Uniqueness of the contact structure approximating a foliation

TL;DR

This paper proves the local uniqueness of contact structures approximating certain foliations on 3-manifolds, enabling the transfer of contact topology invariants to foliations and revealing non-connectedness in the space of taut foliations.

Contribution

It establishes the uniqueness up to isotopy of contact structures near specific foliations, expanding the understanding of contact-foliation relationships and their invariants.

Findings

Uniqueness of contact structures near foliations without torus leaves.

Invariants from contact topology can be associated to foliations.

The space of taut foliations is generally not connected.

Abstract

According to a theorem of Eliashberg and Thurston a $C^2$-foliation on a closed 3-manifold can be $C^0$-approximated by contact structures unless all leaves of the foliation are spheres.
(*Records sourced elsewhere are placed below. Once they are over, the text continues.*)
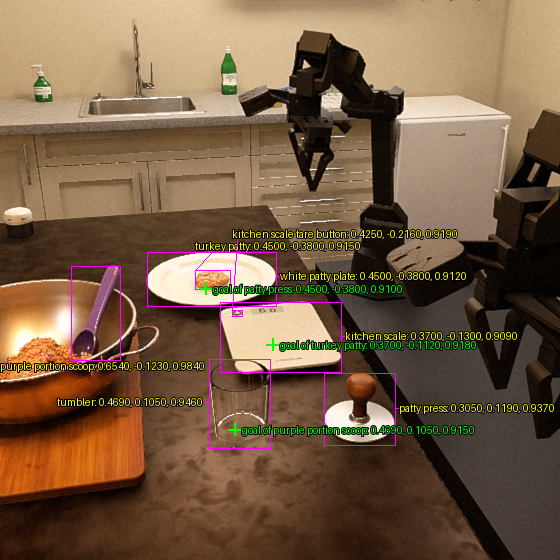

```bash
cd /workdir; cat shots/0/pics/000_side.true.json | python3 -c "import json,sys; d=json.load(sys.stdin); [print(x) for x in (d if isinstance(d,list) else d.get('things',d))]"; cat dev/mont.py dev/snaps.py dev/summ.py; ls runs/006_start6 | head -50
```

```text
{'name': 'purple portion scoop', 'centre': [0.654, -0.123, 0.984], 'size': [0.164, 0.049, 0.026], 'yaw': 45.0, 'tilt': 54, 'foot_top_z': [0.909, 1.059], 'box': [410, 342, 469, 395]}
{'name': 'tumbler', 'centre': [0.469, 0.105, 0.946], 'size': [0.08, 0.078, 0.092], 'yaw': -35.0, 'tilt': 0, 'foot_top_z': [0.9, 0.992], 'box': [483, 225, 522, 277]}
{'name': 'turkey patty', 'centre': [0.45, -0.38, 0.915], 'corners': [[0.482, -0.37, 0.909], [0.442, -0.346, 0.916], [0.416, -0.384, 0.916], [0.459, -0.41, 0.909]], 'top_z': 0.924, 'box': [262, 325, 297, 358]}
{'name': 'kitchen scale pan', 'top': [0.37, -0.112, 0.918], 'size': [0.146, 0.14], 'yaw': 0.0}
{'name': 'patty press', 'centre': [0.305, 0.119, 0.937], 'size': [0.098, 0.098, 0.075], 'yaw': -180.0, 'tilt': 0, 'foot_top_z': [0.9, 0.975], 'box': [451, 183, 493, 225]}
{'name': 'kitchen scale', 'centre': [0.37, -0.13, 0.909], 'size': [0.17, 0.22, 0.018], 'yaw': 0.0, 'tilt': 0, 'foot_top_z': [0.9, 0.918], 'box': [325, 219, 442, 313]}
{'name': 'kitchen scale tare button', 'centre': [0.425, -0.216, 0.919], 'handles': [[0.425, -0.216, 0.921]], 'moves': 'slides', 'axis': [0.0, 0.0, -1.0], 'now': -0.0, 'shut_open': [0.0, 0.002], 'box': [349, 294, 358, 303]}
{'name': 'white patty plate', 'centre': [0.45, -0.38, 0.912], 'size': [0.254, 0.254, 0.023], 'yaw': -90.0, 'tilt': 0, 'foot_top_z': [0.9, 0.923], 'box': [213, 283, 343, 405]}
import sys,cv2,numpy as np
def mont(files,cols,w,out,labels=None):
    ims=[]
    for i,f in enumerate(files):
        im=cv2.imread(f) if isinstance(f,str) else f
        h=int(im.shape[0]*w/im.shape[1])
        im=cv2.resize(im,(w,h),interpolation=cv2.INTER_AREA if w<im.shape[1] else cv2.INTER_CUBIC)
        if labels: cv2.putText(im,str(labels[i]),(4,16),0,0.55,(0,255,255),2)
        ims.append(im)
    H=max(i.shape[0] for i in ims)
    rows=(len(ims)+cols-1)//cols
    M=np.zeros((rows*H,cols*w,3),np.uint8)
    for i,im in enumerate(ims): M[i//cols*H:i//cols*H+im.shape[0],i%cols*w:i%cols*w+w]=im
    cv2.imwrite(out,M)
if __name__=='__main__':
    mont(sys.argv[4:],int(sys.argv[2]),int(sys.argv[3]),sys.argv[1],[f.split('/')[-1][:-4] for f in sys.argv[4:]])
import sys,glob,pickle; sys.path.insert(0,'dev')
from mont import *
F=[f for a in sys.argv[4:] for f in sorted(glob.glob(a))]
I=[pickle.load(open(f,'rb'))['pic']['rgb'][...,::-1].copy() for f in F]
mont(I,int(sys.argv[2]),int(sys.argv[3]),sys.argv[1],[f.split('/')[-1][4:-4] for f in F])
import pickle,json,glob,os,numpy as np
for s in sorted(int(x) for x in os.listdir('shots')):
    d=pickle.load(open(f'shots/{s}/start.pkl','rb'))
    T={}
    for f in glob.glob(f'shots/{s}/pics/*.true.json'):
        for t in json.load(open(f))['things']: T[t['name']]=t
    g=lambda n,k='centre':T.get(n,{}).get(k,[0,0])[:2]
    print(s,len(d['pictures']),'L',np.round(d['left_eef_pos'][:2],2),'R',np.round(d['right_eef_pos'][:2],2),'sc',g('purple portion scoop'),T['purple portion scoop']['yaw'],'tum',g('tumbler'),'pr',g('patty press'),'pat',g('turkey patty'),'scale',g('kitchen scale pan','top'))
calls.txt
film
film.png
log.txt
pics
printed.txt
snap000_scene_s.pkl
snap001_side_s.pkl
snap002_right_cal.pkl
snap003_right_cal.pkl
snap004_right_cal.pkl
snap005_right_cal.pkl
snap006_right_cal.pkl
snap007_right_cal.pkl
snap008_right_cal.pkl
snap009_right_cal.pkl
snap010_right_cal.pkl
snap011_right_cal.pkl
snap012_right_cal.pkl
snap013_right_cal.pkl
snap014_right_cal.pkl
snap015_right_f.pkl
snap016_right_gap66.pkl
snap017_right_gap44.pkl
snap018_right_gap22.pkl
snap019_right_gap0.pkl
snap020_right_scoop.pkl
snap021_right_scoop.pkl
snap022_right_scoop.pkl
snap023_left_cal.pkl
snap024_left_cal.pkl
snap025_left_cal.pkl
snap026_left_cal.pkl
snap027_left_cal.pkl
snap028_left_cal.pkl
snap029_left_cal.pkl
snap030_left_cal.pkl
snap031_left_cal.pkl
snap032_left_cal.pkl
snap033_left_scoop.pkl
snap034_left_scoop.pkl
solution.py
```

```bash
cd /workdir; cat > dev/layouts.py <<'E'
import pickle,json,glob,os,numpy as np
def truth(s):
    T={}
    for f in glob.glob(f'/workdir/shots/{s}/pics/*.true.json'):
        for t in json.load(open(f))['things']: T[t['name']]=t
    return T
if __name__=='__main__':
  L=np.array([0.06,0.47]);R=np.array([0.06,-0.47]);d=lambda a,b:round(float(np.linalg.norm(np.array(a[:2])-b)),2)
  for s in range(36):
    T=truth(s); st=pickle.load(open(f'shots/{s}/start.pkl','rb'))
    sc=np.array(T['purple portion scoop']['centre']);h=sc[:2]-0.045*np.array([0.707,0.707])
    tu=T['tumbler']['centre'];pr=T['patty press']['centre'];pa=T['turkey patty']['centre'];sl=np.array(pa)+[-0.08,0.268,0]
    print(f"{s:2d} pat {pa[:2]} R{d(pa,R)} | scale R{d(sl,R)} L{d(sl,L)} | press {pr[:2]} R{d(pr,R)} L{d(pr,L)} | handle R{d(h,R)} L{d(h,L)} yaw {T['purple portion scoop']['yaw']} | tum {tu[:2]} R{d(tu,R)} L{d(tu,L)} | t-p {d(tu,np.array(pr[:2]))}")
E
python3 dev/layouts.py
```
Examples on the 3-torus show that every neighbourhood of a foliation can contain non-diffeomorphic contact structures. In this paper we show uniqueness up to isotopy of the contact structure in a small neighbourhood of the foliation when the foliation has no torus leaf and is not a foliation without holonomy on parabolic torus bundles over the circle. This allows us to associate invariants from contact topology to foliations. As an application we show that the space of taut foliations in a given homotopy class of plane fields is not connected in general.